There was a parallel argument made with regard to the standard of proof in criminal cases, beyond a reasonable doubt, that since it’s a “reasonable” doubt, it must mean a doubt for which a juror has a reason. Therefore, if a juror can’t express a sound reason for his doubt, then his doubt is unreasonable. This is, of course, complete nonsense.
There is no requirement that a juror possess the capacity to explain his doubt, no less provide an explanation that meets other people’s notion of reasonableness.
While positions like Strossen’s serve to make free speech more understandable to the forces that would embrace it for themselves while they deny it to others, they similarly create a false understanding of what free speech means. The argument suggests that speech lacking any political purpose, or just plain wrong, or mind-numbingly stupid, doesn’t suffice by any intelligent metric for protection as free speech.

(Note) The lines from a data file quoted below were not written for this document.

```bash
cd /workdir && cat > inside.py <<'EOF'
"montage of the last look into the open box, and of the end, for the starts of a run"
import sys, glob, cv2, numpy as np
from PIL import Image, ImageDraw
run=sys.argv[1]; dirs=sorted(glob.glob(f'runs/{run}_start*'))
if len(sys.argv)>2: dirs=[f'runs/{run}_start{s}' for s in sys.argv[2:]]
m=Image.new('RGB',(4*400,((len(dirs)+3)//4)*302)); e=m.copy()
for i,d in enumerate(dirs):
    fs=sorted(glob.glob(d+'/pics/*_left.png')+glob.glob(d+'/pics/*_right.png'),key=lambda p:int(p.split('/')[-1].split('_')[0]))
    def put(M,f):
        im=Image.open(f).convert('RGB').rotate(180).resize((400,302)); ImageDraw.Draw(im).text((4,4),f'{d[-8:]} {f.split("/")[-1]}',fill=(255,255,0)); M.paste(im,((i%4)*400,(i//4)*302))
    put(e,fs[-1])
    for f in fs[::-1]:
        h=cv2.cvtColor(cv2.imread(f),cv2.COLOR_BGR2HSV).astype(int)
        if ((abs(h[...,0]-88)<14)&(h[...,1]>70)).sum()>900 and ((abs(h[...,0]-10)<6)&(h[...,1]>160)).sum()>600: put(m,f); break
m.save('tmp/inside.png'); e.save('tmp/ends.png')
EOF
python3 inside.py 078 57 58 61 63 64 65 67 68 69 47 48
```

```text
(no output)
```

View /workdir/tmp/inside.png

Would it be impossible to “sell” the First Amendment’s promise of free speech to the outraged campus mobs on the basis of freedom, without any further justification? Should it matter that the social justice scolds demand a reason that meets their satisfaction before considering that free speech isn’t up to them and doesn’t have to meet their approval? No. American freedom does not require the permission of Strossen or the bias response team.